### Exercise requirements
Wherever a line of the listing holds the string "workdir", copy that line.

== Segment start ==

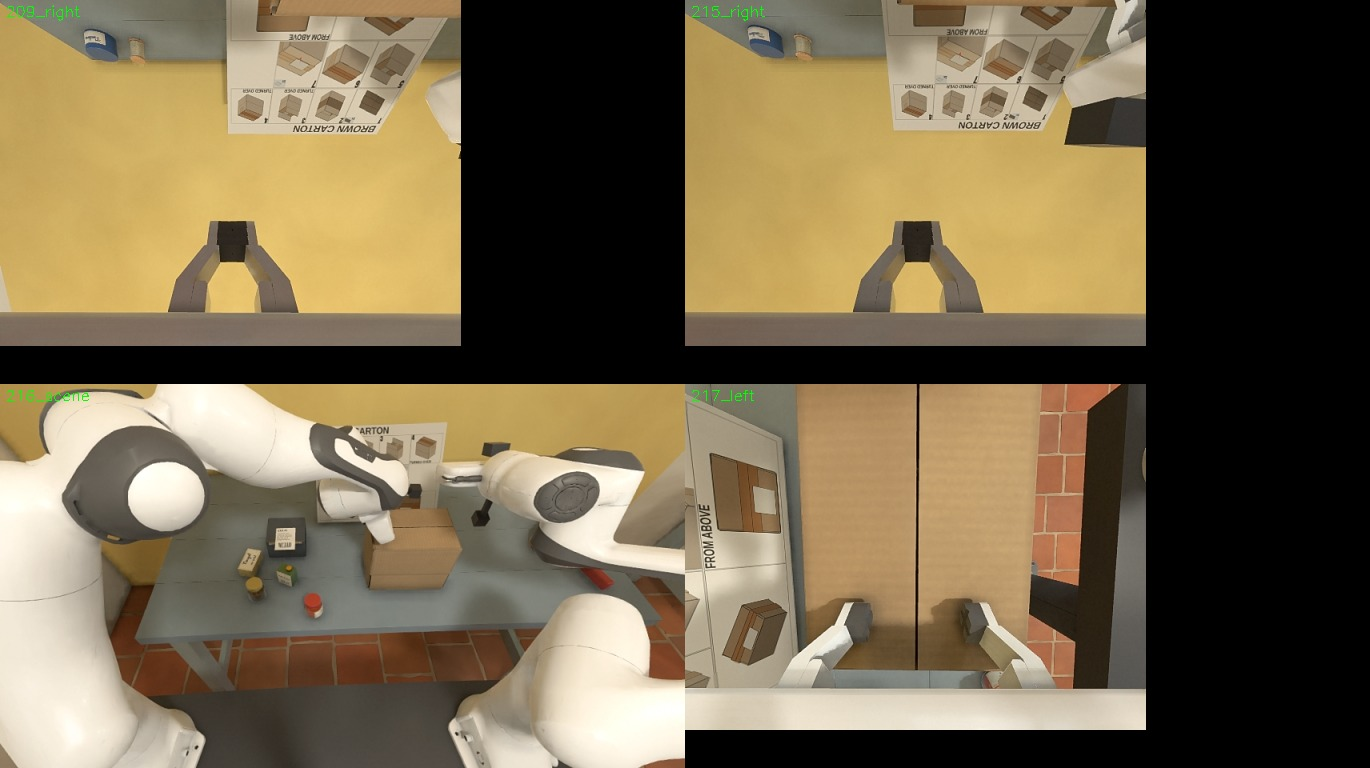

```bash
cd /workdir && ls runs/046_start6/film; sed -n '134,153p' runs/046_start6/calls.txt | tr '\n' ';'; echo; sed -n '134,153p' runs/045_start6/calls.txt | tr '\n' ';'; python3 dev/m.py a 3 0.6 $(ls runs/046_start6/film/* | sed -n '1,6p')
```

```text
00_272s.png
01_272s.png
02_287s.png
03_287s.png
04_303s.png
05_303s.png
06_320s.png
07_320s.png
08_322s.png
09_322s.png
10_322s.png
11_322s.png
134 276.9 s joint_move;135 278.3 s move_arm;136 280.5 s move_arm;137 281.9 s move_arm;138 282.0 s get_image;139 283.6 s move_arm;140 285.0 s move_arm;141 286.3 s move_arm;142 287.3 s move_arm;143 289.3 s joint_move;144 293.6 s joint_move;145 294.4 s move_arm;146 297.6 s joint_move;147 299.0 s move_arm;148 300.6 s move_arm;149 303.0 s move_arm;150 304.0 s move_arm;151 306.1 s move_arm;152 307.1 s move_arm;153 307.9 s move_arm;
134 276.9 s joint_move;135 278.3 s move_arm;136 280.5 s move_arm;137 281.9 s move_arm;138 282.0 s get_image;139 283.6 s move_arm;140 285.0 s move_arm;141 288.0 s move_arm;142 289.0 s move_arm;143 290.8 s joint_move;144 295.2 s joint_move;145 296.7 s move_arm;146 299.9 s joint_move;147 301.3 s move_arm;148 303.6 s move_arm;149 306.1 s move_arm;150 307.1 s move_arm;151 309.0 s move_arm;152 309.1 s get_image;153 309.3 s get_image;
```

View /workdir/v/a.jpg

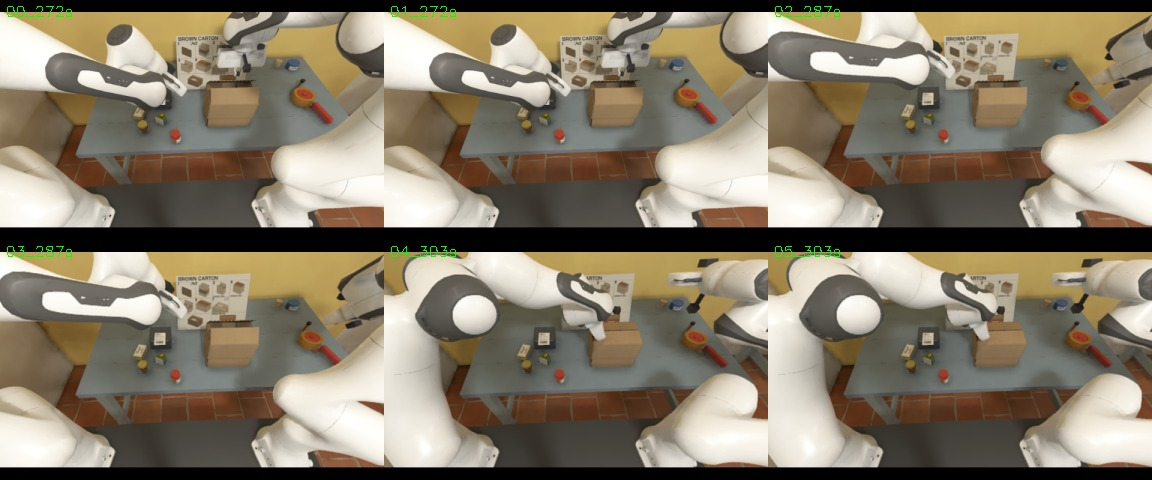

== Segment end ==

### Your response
cd /workdir && ls runs/046_start6/film; sed -n '134,153p' runs/046_start6/calls.txt | tr '\n' ';'; echo; sed -n '134,153p' runs/045_start6/calls.txt | tr '\n' ';'; python3 dev/m.py a 3 0.6 $(ls runs/046_start6/film/* | sed -n '1,6p')
View /workdir/v/a.jpg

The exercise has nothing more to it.